Figure 4 shows the comparison among the theoretical, simulated, and measured scanning angles of the +1st order diffraction wave covering the frequency range of 0.87–1.02 THz. It can be found that the simulation angles of the diffraction waves are consistent with the theoretical angles in the designed frequency band. The measured diffraction angles also agree well with the theoretical results except for the frequency point at 0.92 THz, where a slight deviation of around 1.2° can be observed. Possible reasons for the deviations between the experimental and theoretical data are as follows: on the one hand, dimensional deviations of metasurface structure induced by the fabrication error will lead to the deviation of diffraction angle; on the other hand, the beam reflected by the sample will be broadened as a result of fabrication error and non-uniform thickness of quartz substrate, which will also contribute to the deviation in the angle measurement. The measured beam scanning range is around 10.7° for the +1st order diffraction mode in the 0.87–1.02 THz band, which is slightly smaller than the theoretical value of 12.2°.
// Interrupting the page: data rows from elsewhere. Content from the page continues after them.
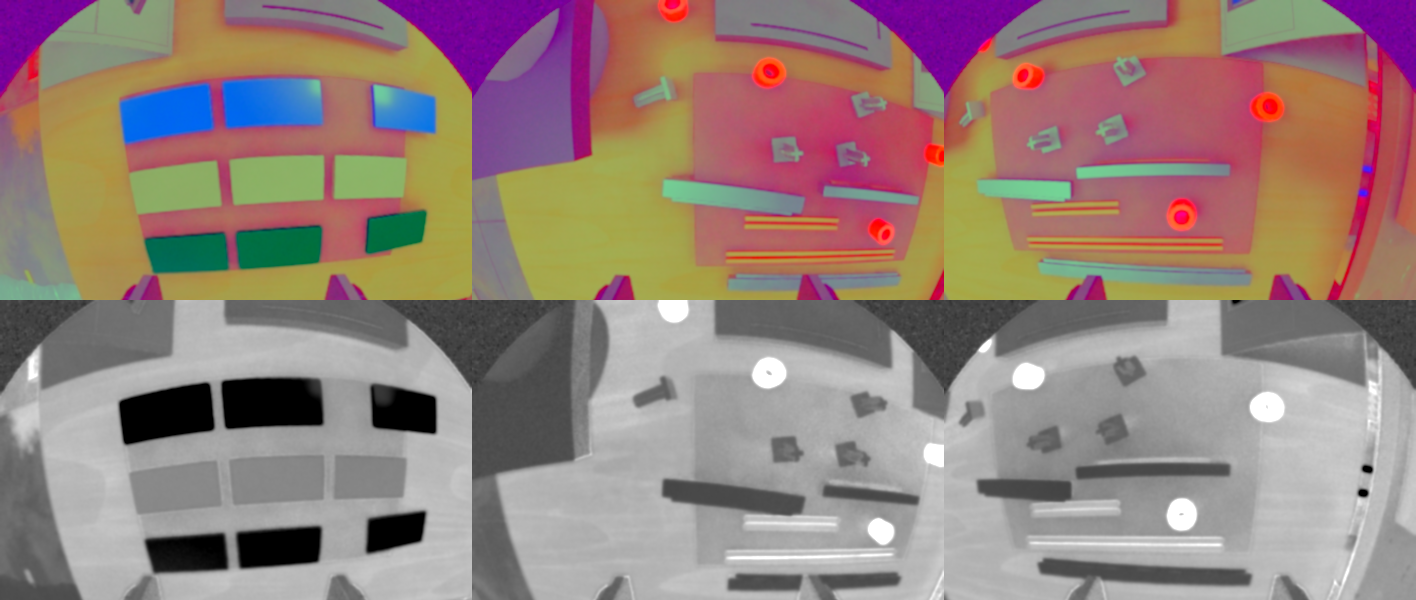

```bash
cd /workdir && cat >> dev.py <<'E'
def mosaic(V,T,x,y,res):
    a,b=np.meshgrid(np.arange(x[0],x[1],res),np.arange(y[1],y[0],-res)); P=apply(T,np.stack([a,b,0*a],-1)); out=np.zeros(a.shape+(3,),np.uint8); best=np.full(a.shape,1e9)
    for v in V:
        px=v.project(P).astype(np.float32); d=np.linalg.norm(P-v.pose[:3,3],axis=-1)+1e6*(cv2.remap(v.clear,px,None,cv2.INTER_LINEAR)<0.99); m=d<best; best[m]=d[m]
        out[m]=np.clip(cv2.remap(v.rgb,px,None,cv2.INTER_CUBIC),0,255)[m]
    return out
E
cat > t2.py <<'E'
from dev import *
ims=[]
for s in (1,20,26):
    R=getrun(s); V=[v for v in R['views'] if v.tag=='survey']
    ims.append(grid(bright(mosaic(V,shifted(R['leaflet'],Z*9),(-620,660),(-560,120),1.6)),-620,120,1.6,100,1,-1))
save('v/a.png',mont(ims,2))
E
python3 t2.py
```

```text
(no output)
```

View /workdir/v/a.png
We remark that a liquid-crystal (LC) layer was embedded into the metasurface element as a dielectric spacer. The LC layer contributes to the performance of the large deflection angle of the metasurface grating to some extent, as the loading of LC induces the redshift of the effective working frequency band of the metasurface grating (compared to the air with the same thickness) [32,33], which will lead to the increased deflection angle according to Equation (2). In addition, LC possesses the electrically tunable dielectric constant, and hence the switchable grating effect can be expected in this LC metasurface grating. More importantly, we wish to develop a kind of bifunctional metasurface device, that is, the metasurface behaves as an electrically controlled programmable metasurface in the low-frequency portion of the y-polarized incident wave and functions as a frequency-scanning grating in the high-frequency band for the x-polarized incident wave. Thus, we also utilize the LC-integrated metasurface structure in this work.
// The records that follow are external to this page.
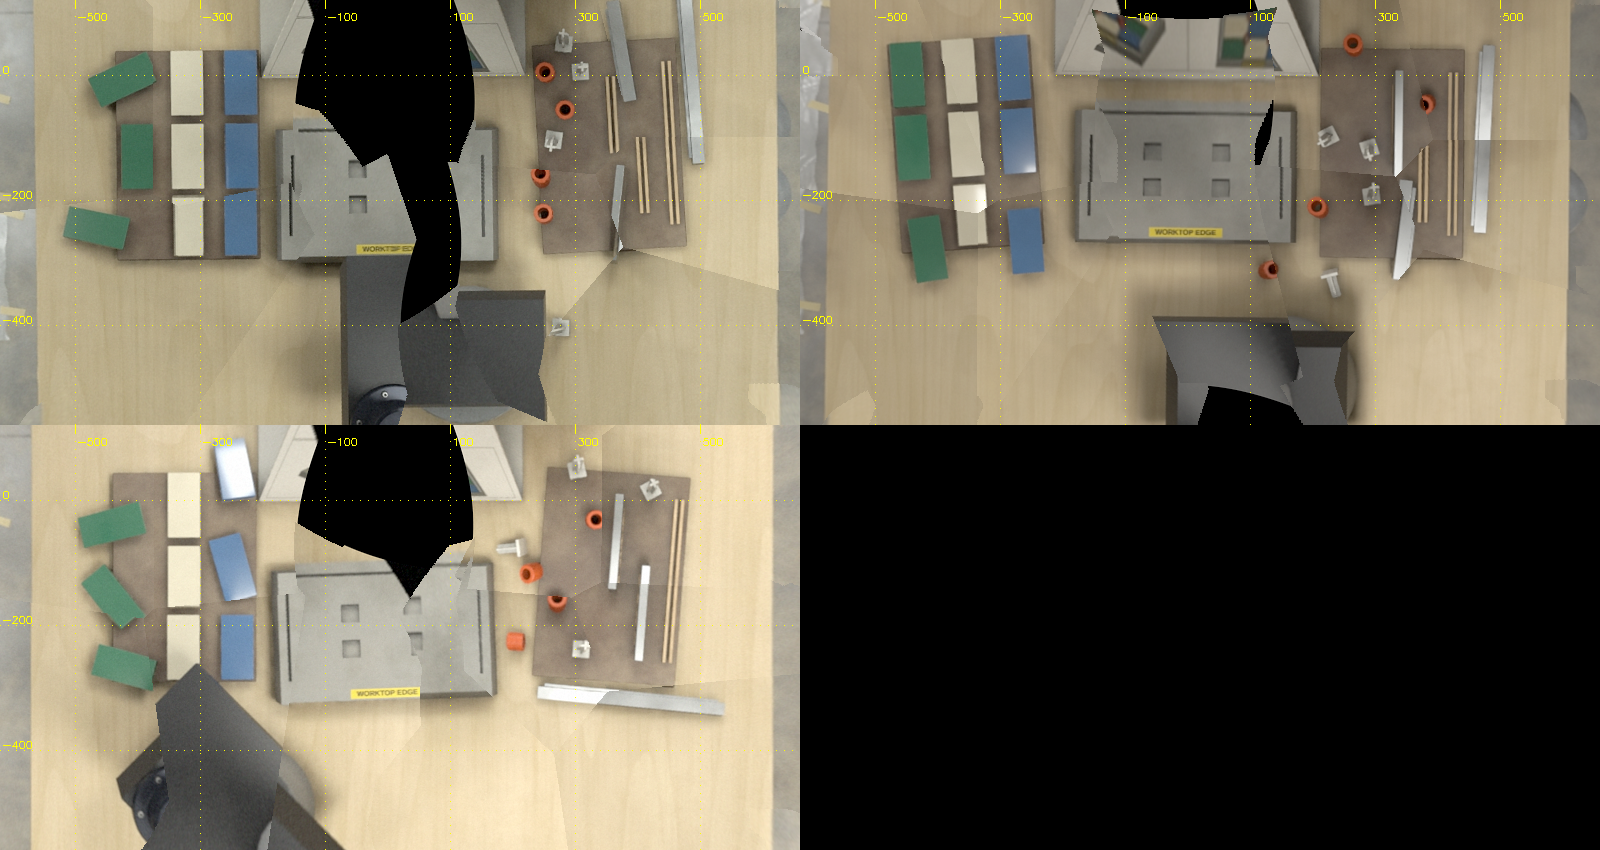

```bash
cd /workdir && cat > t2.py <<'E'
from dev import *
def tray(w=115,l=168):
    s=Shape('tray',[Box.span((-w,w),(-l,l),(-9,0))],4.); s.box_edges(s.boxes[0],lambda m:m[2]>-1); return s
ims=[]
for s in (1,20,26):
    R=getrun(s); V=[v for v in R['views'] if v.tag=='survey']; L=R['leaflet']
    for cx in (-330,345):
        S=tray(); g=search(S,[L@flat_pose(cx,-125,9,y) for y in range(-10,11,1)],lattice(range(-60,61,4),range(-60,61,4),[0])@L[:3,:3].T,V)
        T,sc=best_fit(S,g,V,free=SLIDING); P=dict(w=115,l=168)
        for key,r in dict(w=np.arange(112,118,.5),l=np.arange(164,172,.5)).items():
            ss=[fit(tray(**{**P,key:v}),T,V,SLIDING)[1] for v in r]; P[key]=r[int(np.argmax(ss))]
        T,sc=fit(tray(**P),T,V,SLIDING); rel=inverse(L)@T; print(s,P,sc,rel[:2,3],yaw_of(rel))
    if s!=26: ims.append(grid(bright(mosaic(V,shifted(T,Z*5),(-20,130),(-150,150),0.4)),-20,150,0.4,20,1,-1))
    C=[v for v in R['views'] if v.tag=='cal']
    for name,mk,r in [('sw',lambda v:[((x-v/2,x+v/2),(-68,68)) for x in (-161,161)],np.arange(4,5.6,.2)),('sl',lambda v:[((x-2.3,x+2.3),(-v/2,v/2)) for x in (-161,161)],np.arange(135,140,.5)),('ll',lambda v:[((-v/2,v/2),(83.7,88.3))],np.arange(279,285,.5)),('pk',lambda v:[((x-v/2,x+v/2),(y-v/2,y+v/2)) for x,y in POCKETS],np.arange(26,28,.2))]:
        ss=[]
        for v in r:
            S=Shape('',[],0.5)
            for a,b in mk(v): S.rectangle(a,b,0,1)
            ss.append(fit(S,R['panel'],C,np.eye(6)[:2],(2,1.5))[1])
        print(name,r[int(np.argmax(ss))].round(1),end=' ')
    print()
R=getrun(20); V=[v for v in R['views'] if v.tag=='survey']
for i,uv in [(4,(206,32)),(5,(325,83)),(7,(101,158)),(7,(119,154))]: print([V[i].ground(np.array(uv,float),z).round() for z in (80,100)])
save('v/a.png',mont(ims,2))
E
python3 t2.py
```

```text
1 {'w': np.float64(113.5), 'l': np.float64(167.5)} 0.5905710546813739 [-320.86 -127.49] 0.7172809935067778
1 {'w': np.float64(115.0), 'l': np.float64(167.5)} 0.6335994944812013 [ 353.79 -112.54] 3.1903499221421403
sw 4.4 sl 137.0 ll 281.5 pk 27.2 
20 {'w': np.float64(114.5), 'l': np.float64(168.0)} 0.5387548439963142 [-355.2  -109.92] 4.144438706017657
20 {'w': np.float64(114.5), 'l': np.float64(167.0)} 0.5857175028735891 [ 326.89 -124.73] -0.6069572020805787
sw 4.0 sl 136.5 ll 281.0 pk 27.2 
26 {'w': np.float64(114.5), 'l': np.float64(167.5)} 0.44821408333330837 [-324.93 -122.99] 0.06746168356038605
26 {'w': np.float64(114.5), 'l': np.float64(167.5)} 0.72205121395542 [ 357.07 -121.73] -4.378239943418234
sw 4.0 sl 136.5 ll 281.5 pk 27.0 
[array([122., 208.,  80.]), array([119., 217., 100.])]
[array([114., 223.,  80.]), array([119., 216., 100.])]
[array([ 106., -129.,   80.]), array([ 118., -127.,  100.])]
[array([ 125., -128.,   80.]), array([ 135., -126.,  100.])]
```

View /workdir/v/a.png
According to the aforementioned analyses, the grating-like metasurface can steer the terahertz beams in a large deflection-angle region, which indicates the potential applications in terahertz frequency-scanning antennas. Compared with phased-array antennas, frequency-scanning antennas commonly possess higher response speeds and lower energy consumption. Additionally, the metasurface can also be applied to beam splitting. At optical frequencies, beam-splitting prisms and gratings are usually utilized to design beam splitters based on the dispersion effect, which is widely used in spectrometers. Nevertheless, in the terahertz regime, beam-splitting components are not widely reported. Thus, the grating-like metasurface can be extended to terahertz spectral separation. It is worth noting that the working bandwidth can be further broadened by designing multilayer devices or constructing composite metasurfaces consisting of sub-lattices with different operating frequency bands. Additionally, hence, broadband terahertz spectral separation can probably be achieved based on metasurface grating.

4. Conclusions

A frequency-scanning metasurface grating operating in the terahertz band has been designed and manufactured. The metasurface grating shows a large diffraction angle of up to 59.5° and an angle range of ±(59.5–47.3°) as the working frequency varies in the range of 0.87–1.02 THz. It is also numerically demonstrated that the metasurface grating based on CSRR has higher first-order diffraction intensity compared with metallic strip grating with the same grating constant and slit width. The experimentally measured diffraction angles are in good agreement with the theoretical and simulated results. Moreover, the proposed reflective grating-like metasurface shows the functions of beam scanning and beam splitting and has important applications in the fields of moving target detection, wireless communication, spectral separation, and other fields.